Comparative lipidomics for development of Mycobacterium tuberculosis-based lipid biomarkers
Feven Tigistu-Sahle1, *, Tigist Getachew1, Mahlet Tegegne1, Deborah Tilahun1 and Reijo Käkelä2
1 Health Biotechnology Directorate, Ethiopian Biotechnology Institute, Addis Ababa, Ethiopia
2 Helsinki University Lipidomics Unit, Helsinki Institute for Life Science (HiLIFE), Helsinki, Finland
* To whom correspondence should be addressed. E-mail: fehabesha@hotmail.com
Background: The global tuberculosis (TB) burden needs to be better addressed by developing new diagnosis tests with improved sensitivity and specificity. Immunoassay based diagnosis of TB is believed to be an attractive method of testing due to its simplicity and specificity. Therefore, identification of Mycobacterium tuberculosis (Mtb) based biomarkers will be sought in developing these assays. However, current diagnostic tests are highly variable in specificity and sensitivity. The role of lipids in the survival, pathogenicity and drug susceptibility of Mtb has been broadly investigated. Nevertheless, to have better understanding of Mtb virulence and to discover chemical markers of its pathogenicity we need a systems level analysis of Mtb lipidome.
Method: Mtb will be isolated from the sputum of two experimental groups; individuals of latent vs active TB infection. Whole organism lipid content of Mtb will be extracted according to established standard protocols. High performance liquid chromatography coupled mass spectrometer (HPLC-MS/MS) will be used to analyze the lipid extracts.
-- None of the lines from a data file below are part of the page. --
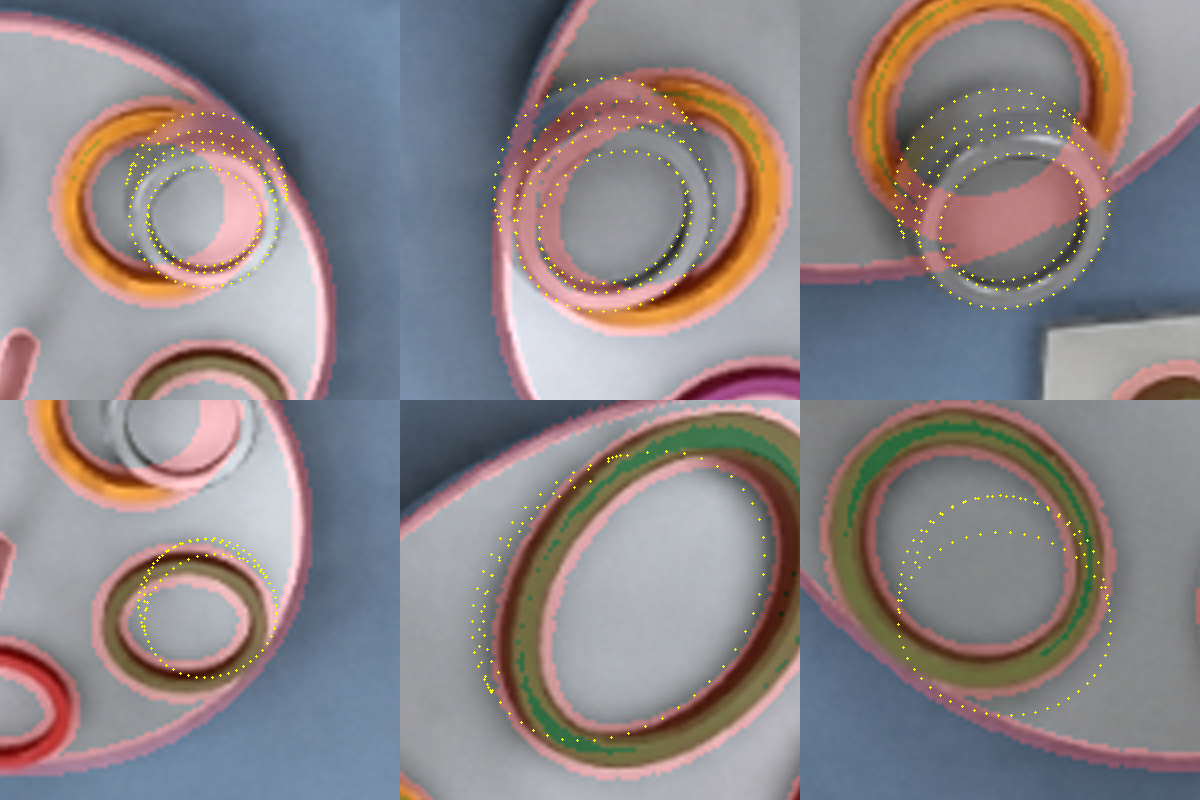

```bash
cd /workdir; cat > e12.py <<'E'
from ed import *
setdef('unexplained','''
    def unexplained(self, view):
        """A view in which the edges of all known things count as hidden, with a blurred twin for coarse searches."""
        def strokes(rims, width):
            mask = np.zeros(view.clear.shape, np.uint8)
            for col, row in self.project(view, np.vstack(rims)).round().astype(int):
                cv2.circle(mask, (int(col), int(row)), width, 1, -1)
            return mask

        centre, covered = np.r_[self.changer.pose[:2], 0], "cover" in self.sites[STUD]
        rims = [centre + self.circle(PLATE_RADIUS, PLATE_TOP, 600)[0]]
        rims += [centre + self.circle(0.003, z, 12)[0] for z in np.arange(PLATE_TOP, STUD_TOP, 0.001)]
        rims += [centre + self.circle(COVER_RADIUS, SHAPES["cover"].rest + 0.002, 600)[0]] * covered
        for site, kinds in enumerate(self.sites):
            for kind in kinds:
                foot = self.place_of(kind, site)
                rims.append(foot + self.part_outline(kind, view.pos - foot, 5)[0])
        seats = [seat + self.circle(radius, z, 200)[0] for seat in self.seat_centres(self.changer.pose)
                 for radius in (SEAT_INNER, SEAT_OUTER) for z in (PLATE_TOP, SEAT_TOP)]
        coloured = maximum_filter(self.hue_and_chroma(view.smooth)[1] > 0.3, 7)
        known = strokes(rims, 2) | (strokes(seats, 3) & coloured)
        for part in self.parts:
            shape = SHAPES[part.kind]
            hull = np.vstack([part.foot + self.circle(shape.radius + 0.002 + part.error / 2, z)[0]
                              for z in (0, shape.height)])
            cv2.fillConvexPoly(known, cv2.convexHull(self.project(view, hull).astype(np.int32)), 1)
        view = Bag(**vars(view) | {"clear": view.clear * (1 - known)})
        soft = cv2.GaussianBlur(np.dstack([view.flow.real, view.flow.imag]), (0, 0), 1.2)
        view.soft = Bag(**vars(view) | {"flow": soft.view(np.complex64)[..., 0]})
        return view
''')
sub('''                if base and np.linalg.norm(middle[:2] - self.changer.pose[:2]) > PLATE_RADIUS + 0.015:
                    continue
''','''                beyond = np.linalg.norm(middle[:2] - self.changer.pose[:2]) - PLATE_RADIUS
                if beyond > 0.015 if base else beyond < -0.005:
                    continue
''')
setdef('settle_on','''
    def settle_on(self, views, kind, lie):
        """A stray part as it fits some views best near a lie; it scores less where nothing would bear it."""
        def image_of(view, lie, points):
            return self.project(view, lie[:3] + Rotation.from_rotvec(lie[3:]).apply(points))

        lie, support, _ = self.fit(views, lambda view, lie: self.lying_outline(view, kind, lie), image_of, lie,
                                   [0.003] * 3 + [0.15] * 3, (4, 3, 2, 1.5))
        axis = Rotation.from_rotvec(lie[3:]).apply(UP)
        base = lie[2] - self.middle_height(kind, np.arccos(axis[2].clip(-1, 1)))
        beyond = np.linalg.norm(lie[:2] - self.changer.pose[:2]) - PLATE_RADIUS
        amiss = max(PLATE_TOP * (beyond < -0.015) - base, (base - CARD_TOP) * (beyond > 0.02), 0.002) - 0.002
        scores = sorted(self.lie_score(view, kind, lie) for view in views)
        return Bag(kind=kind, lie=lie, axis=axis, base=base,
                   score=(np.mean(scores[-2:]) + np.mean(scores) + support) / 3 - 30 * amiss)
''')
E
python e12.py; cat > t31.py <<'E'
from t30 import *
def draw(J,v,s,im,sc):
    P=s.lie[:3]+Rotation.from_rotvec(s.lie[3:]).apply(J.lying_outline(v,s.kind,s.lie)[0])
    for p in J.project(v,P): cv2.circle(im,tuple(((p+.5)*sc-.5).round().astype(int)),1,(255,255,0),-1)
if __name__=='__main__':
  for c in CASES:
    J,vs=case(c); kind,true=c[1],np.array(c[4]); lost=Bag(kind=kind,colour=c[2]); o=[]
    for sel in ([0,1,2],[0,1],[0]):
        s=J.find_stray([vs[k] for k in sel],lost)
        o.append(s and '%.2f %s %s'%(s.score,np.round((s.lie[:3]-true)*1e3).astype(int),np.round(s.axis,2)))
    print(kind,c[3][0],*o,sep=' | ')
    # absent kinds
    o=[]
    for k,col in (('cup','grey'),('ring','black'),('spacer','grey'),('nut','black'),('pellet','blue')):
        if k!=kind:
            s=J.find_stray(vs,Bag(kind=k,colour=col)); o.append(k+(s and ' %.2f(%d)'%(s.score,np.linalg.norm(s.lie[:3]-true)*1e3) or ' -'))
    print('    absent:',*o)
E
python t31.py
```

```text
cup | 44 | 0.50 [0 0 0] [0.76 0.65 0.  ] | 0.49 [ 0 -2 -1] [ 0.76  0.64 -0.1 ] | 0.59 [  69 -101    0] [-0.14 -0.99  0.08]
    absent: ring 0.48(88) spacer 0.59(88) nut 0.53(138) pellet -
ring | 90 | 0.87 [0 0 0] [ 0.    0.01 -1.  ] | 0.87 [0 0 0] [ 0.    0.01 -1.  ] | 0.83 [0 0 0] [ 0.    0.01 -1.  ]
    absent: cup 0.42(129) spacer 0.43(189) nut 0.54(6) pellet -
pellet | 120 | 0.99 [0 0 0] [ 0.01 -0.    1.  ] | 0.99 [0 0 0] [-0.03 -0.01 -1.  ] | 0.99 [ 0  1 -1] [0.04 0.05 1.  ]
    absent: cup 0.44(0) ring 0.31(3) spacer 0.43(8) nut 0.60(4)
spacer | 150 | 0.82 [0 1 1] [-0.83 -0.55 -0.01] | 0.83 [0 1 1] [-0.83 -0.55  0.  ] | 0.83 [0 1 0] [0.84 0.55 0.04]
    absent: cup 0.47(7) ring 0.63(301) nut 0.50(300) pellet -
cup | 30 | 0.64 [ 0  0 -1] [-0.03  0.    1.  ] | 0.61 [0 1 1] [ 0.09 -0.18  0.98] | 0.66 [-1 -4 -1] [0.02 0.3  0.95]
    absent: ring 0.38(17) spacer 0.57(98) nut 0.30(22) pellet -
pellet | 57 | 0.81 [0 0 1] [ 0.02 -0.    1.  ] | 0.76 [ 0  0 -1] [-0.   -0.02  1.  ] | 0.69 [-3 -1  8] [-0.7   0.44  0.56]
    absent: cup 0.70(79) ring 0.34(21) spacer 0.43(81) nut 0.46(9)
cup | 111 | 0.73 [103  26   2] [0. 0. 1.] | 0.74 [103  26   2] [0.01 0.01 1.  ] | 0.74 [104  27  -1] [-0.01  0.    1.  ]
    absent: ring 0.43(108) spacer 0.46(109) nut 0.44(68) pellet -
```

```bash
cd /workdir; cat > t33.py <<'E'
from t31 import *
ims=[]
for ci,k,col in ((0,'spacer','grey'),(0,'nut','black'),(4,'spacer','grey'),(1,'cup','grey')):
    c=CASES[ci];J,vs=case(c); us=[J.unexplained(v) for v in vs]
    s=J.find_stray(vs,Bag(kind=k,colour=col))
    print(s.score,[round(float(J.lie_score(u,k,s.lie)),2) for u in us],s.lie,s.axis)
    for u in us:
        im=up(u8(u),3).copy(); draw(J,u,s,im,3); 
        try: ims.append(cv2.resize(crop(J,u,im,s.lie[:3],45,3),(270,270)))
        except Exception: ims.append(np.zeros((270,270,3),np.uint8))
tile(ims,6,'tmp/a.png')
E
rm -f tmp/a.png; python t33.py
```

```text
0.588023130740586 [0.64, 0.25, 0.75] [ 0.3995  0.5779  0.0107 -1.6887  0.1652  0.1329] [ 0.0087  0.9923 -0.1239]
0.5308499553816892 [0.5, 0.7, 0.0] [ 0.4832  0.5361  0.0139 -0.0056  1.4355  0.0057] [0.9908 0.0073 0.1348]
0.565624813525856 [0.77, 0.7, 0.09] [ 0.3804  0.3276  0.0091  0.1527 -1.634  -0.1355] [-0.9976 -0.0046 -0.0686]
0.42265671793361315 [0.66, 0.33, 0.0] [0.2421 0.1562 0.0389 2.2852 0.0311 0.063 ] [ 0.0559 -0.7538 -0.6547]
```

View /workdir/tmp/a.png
Established Lipidome database for Mtb will be used to compare the lipid contents of experimental groups.
Expected outcome: This project aims to establish the lipid content of Mtb during different phases of infection. In doing so we hope to identify potential Mtb-based lipid biomarkers which correlate with TB disease progression. These types of biomarkers will be crucial to provide correlates of risk of TB and determine response to therapy. Lastly, the findings of this project aim to assist in the development of enhanced diagnostic tools with improved sensitivity and specificity.